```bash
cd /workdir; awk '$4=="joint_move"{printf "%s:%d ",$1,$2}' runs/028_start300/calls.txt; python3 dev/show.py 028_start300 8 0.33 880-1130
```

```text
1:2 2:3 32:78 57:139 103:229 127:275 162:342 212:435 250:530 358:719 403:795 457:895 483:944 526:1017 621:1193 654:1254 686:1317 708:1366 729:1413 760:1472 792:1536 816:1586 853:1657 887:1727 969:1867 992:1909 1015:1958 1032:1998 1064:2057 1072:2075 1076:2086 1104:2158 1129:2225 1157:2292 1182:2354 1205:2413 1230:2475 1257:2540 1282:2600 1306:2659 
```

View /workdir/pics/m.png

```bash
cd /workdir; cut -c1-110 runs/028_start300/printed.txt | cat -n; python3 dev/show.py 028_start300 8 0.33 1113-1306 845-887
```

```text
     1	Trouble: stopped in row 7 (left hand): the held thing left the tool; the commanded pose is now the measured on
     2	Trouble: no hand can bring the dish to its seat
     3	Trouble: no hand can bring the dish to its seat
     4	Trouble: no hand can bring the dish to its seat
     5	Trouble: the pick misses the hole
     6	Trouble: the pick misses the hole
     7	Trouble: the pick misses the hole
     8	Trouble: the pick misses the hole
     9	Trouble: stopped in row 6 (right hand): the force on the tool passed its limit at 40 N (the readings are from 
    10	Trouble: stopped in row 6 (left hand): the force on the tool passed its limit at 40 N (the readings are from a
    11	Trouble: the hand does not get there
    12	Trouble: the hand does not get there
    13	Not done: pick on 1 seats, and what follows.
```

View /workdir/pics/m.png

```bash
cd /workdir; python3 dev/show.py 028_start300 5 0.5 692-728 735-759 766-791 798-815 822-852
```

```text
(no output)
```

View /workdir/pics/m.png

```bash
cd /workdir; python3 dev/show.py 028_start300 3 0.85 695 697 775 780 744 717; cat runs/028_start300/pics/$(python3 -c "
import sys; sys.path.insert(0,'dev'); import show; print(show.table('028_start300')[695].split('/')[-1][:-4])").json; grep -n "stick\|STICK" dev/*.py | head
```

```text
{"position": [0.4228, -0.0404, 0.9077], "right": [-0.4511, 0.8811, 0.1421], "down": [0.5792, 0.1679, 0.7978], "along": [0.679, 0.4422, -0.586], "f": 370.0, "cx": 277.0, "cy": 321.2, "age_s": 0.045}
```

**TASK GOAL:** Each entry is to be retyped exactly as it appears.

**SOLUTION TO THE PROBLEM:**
```bash
cd /workdir; awk '$4=="joint_move"{printf "%s:%d ",$1,$2}' runs/028_start300/calls.txt; python3 dev/show.py 028_start300 8 0.33 880-1130
```

```text
1:2 2:3 32:78 57:139 103:229 127:275 162:342 212:435 250:530 358:719 403:795 457:895 483:944 526:1017 621:1193 654:1254 686:1317 708:1366 729:1413 760:1472 792:1536 816:1586 853:1657 887:1727 969:1867 992:1909 1015:1958 1032:1998 1064:2057 1072:2075 1076:2086 1104:2158 1129:2225 1157:2292 1182:2354 1205:2413 1230:2475 1257:2540 1282:2600 1306:2659 
```

View /workdir/pics/m.png

```bash
cd /workdir; cut -c1-110 runs/028_start300/printed.txt | cat -n; python3 dev/show.py 028_start300 8 0.33 1113-1306 845-887
```

```text
     1	Trouble: stopped in row 7 (left hand): the held thing left the tool; the commanded pose is now the measured on
     2	Trouble: no hand can bring the dish to its seat
     3	Trouble: no hand can bring the dish to its seat
     4	Trouble: no hand can bring the dish to its seat
     5	Trouble: the pick misses the hole
     6	Trouble: the pick misses the hole
     7	Trouble: the pick misses the hole
     8	Trouble: the pick misses the hole
     9	Trouble: stopped in row 6 (right hand): the force on the tool passed its limit at 40 N (the readings are from 
    10	Trouble: stopped in row 6 (left hand): the force on the tool passed its limit at 40 N (the readings are from a
    11	Trouble: the hand does not get there
    12	Trouble: the hand does not get there
    13	Not done: pick on 1 seats, and what follows.
```

View /workdir/pics/m.png

```bash
cd /workdir; python3 dev/show.py 028_start300 5 0.5 692-728 735-759 766-791 798-815 822-852
```

```text
(no output)
```

View /workdir/pics/m.png

```bash
cd /workdir; python3 dev/show.py 028_start300 3 0.85 695 697 775 780 744 717; cat runs/028_start300/pics/$(python3 -c "
import sys; sys.path.insert(0,'dev'); import show; print(show.table('028_start300')[695].split('/')[-1][:-4])").json; grep -n "stick\|STICK" dev/*.py | head
```

```text
{"position": [0.4228, -0.0404, 0.9077], "right": [-0.4511, 0.8811, 0.1421], "down": [0.5792, 0.1679, 0.7978], "along": [0.679, 0.4422, -0.586], "f": 370.0, "cx": 277.0, "cy": 321.2, "age_s": 0.045}
```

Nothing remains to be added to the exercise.